Faces Places
Art as an act of remembering. Art as an act of empathy. Faces Places — with Villages Visages as its original French title — is a gift of kindness.
It’s a documentary about director Agnès Varda and photographer J.R. traveling the French countryside in a van outfitted with a giant industrial printer. Townsfolk line up to have their photos taken, printed and plastered on various structures around town. The documentary is part ethnography, part performance art. Of course performance art is in itself a cultural artifact that speaks to the persuasions and practices of the artists at a given time. As best as I can describe it, Face Places is an ouroboros loop of ethnographic expression.
The faces printed by Varda and J.R. Are a way of marking the people who inhabit their places at any given time and place. The bulk of Faces Places is fairly akin to Humans of New York (a photo-blog project consisting of images and interviews captured on the streets of New York), or StoryCorps (oral history interviews modeled after the Works Progress Administration of the 1930s) and a wide assortment of podcasts (like WTF or Radiolab) that endeavor to capture the stories of ‘ordinary’ people as they live their lives. I tend to find it endlessly fascinating to listen to the experiences of local people and how the world has changed around them. Farmers, old miners, factory workers. Towns that have moved on and the people who have had to move on along with them. Faces Places isn’t steeped in nostalgia or cynicism but rather empathy and understanding — listening as an act of empathy without an agenda.

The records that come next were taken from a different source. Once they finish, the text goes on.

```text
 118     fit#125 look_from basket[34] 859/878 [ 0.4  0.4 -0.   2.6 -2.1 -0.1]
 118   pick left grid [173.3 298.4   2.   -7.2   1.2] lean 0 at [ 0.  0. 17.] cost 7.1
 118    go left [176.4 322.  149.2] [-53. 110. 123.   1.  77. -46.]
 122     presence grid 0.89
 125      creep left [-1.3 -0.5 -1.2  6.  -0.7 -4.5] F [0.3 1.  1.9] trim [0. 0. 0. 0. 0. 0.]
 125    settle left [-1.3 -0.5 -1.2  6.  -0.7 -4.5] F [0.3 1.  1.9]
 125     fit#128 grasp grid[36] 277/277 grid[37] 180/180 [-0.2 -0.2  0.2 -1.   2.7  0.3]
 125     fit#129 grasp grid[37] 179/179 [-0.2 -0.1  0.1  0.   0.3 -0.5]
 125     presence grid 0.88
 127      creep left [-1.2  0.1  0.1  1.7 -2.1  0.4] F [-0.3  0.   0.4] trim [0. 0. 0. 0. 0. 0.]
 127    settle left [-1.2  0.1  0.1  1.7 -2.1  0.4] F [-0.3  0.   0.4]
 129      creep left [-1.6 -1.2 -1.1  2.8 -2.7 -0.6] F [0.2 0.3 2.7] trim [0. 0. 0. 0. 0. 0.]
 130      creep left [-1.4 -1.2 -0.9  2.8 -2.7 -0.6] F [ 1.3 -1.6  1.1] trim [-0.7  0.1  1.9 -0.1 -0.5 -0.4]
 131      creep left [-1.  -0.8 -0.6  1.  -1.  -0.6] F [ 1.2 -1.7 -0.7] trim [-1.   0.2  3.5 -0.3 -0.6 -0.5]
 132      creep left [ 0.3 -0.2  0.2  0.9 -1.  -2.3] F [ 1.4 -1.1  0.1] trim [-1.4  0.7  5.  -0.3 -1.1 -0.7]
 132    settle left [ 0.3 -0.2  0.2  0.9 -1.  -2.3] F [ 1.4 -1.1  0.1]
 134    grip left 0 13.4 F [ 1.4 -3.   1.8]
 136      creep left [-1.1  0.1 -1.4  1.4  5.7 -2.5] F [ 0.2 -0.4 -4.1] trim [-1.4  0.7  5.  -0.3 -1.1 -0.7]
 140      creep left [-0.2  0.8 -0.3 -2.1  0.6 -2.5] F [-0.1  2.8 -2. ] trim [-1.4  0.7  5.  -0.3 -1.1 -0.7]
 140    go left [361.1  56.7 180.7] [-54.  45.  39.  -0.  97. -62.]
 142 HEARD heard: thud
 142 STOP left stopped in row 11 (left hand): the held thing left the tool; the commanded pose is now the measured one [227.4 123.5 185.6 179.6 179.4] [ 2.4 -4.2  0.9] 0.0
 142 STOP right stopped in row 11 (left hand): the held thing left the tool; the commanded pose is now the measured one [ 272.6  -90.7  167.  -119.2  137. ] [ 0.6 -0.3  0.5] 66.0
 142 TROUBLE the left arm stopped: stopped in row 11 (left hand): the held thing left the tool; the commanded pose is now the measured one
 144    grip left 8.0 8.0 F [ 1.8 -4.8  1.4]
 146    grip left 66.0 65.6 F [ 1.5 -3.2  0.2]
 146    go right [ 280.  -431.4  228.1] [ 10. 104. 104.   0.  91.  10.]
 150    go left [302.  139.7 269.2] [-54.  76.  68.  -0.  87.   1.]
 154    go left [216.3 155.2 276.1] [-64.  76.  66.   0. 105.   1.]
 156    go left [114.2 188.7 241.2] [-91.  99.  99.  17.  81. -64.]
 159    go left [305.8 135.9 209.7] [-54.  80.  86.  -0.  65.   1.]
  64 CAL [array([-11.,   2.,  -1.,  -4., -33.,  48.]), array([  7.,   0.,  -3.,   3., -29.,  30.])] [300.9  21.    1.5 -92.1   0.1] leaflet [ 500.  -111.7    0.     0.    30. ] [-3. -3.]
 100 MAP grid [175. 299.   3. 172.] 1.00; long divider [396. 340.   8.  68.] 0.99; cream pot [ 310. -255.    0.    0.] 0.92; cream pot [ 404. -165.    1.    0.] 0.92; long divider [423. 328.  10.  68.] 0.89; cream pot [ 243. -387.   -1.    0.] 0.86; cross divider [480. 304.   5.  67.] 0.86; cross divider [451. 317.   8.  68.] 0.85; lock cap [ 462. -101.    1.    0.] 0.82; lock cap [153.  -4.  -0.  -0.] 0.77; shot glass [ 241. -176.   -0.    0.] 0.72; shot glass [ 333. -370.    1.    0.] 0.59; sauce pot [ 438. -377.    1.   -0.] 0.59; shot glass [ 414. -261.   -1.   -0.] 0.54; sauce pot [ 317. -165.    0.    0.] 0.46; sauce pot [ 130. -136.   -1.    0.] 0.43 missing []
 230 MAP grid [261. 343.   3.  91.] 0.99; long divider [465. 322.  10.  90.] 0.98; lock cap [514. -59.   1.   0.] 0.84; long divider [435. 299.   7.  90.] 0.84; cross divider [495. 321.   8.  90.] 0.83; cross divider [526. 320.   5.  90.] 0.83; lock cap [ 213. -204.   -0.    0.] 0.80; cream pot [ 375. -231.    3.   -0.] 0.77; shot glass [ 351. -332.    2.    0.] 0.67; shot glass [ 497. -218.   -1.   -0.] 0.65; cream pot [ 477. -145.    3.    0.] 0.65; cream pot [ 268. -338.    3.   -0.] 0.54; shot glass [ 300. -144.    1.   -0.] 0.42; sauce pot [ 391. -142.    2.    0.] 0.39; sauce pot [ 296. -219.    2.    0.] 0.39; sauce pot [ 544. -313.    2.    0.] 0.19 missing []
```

I felt like the autobiographical elements of Faces Places were the film’s weakest portion. Varda and J.R. Are both fascinating characters in their own right, particularly Varda, but the way they’re inserted into the narrative flow of the movie made those bits feel like stopgaps, rather than parts of the movie’s momentum. Their subjects’ intimate portraits contextualize the larger cultural changes in France, and when we look back at our hosts, the story sort of contracts. As I write this, I realize it’s a little unfair; I feel like I’m not being empathetic to them. This is the kind of mood in which Faces Places put me.
As with the biographical sketches, watching as Varda and J.R.’s art project unfolds is a real joy. Faces Places allows for Varda, now an experienced and aged artist, to reflect on what being a director has meant to her over her lifetime, and what committing to such a project as seen in this movie means to her. My favorite moment of the movie comes relatively early on, when Varda and J.R. visit an old mining town and meet a woman who is the last on her block in a row of old miners’ homes. The town is drying up, but she recounts the experiences of her father. It’s not a story dissimilar from a worker in any other industrial job in a first-world country and it is beautifully told. Varda and J.R. then cover the row of houses with the faces of townsfolk, with their subject’s face on her own home. The project is relatively simple, but nonetheless beautiful; a clear statement that kind of leaves you staggered. What do we see in a person’s face, even if they’re a stranger?
There are, of course, detours from the interviews. One with a goat is particularly fun.
I was taken aback at the kindness at the core of Faces Places. There’s a purity to the empathy at play here. Many documentaries focus on a singular subject or issue; in the development of their art project,Varda and J.R. found the perfect way to meet and celebrate the individual lives and lived experiences of an entire country. It’s a movie about art, a movie about people, a movie about empathy and listening and kindness. It’s one of this year’s best documentaries.